WALLING, Adm'r, Wage and Hour Division, Dept. of Labor,
v.
ALASKA-PACIFIC CONSOL. MINING CO.



The opinion of the court was delivered by: BLACK

This is an action instituted in January, 1942, by the Administrator of the Wage and Hour Division, United States Department of Labor, against the defendant company for an injunction to restrain alleged violations of the Fair Labor Standards Act, 29 U.S.C.A. § 201 et seq., the plaintiff contending that the defendant in numerous respects has been refusing to pay overtime at one and one-half times the regular rate and has been keeping inadequate records.

Prior to the trial numerous issues were presented to the court upon numerous motions, pre-trial conferences and briefs. After the trial the matter was submitted upon written argument.

 The cause went to trial upon the acknowledgment of the defendant of the constitutionality of the Act and that it was engaged in the production of gold intended for, and which was actually shipped in, interstate commerce and that it and its employees were subject to the Act.

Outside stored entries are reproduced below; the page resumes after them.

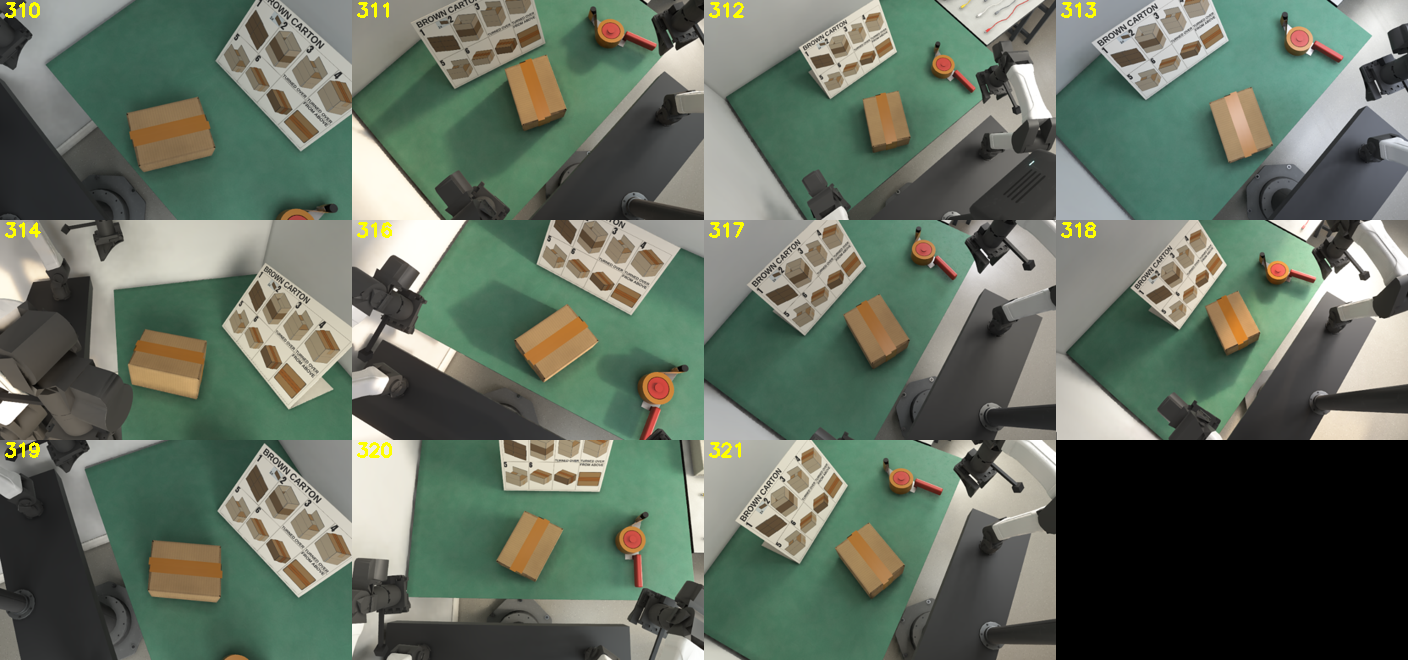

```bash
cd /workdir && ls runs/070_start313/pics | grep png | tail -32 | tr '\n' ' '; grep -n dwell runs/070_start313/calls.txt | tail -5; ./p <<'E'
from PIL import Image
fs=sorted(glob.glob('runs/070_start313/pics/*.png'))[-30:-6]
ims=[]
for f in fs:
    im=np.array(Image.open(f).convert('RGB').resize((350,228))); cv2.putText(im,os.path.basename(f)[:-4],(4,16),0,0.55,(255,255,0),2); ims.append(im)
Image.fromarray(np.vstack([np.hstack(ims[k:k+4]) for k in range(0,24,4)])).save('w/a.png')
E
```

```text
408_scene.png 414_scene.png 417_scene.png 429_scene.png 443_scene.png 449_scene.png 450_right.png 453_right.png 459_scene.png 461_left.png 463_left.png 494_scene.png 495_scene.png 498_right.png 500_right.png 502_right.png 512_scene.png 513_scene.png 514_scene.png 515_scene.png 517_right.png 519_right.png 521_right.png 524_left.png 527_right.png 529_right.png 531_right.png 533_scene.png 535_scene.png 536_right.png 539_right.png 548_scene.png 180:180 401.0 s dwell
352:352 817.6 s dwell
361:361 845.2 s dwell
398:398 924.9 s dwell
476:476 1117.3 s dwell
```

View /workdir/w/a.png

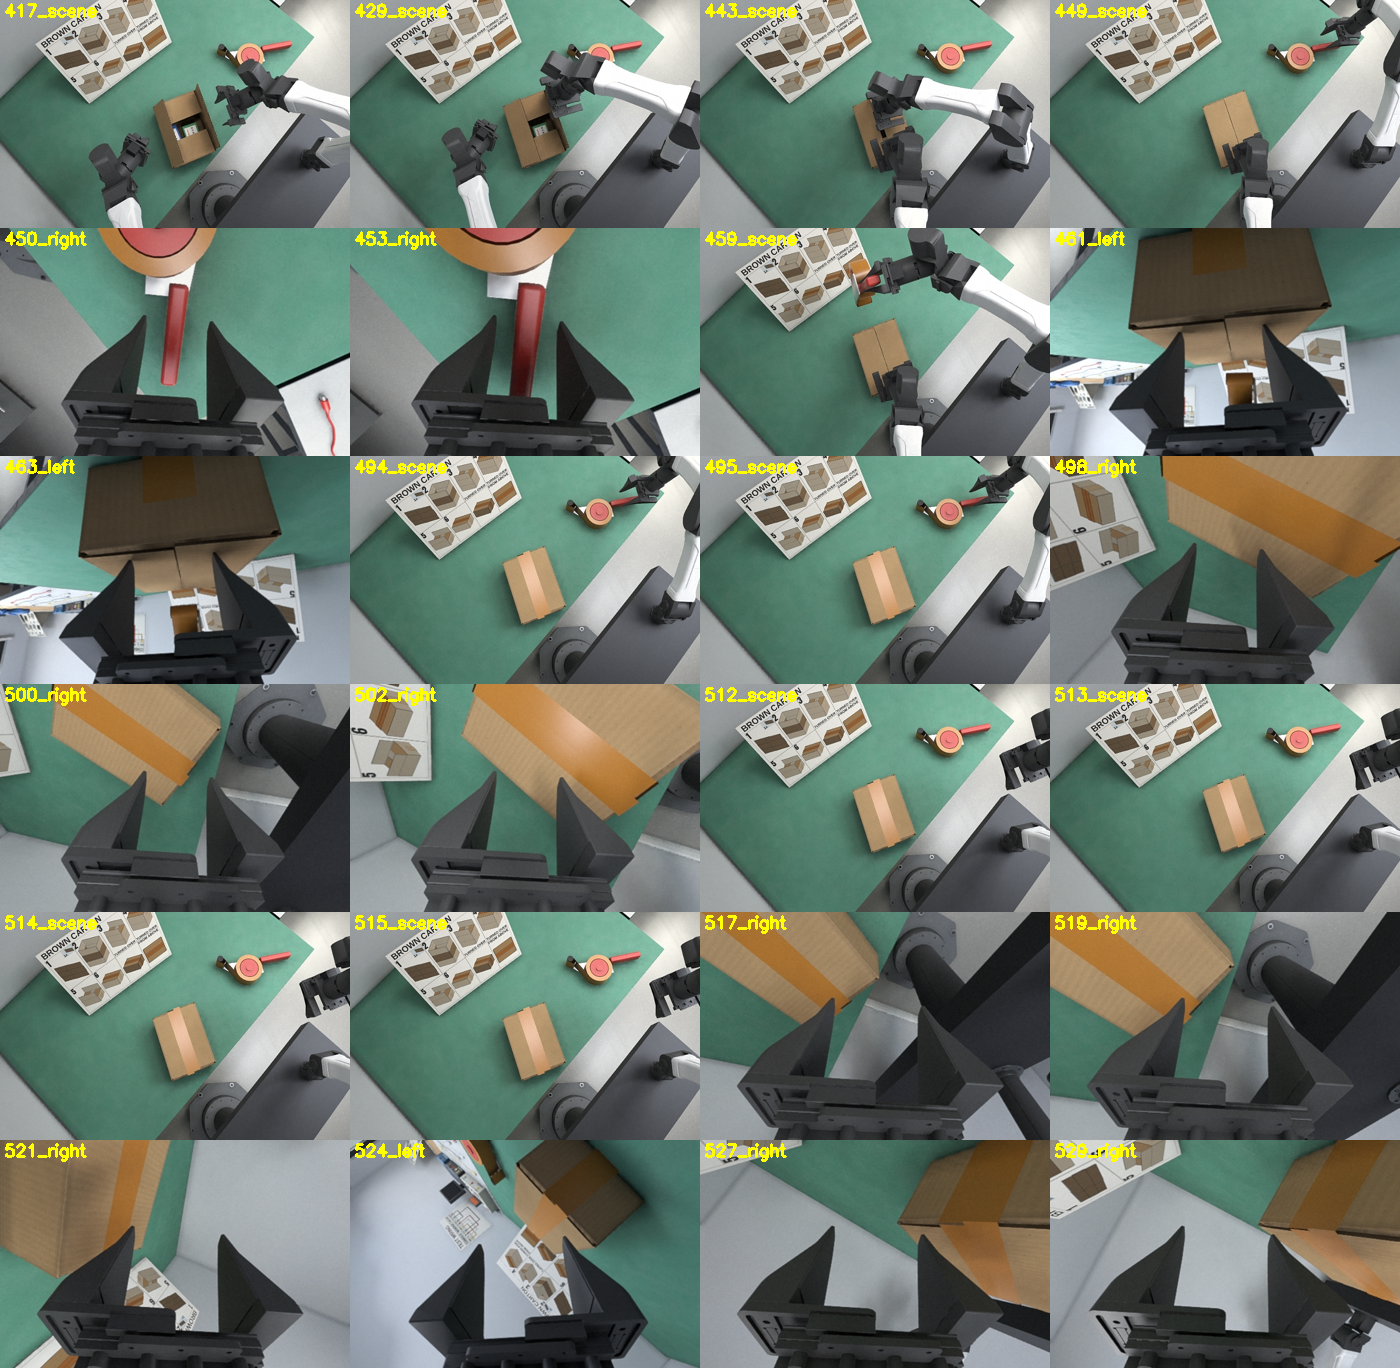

 To my mind the evidence at the trial unquestionably established that the defendant from the first day the Act became effective in 1938 and continuing to the trial was endeavoring to comply with the Act.

 Defendant conducted its mining operations in a quite isolated location in Alaska and for such reason was confronted with problems very different than those encountered by similar concerns in the states. Similarly, the interests of its employees differed materially from what would be expected in the United States proper.

 The defendant at the time the Act went into effect by notice and in meetings, with the employees advised them unmistakably what rate it intended to pay for the regular hours and for overtime hours and as to the number of regular hours and overtime hours each day as well as to the effect that the board and lodging was to be extra compensation for overtime hours.

 The evidence further establishes that the employees from time to time agreed to the schedules of pay and hours and to the conditions of employment and that payment at all times from then to the time of trial was made in accordance with such agreements as the company had with its employees. The books and records of the company were kept in accordance with its understandings with the employees and payments were made in accordance therewith. Each month each employee received a slip with his pay check, which slip was retained by the employee and specified the number of regular hours and the agreed rate and the number of overtime hours and the agreed rate which was at least one and one-half times the regular rate. Every month the men thus fully advised signed a receipt to the company acknowledging full payment.

 Until about the time this case was instituted the defendant agreed with certain employees whom it mistakenly considered exempted as executives for monthly compensation for services not exceeding fifty-six hours a week and agreed that such monthly compensation should cover regular time and overtime at one and one-half the regular rate. But there was no specification as to what the regular rate was. At about or shortly after the inception of this action such employees were placed upon an hourly basis with time and one-half for the overtime hours. And until the fall of 1941 the defendant paid its cookhouse employees upon a monthly basis with no provision as to overtime, it having been the understanding of the defendant that plaintiff construed the Act as not applying to cookhouse employees. At any rate in the fall of 1941 when the defendant learned the contraryit placed the cookhouse employees upon the same basis of regular hours and overtime as in force generally with its men.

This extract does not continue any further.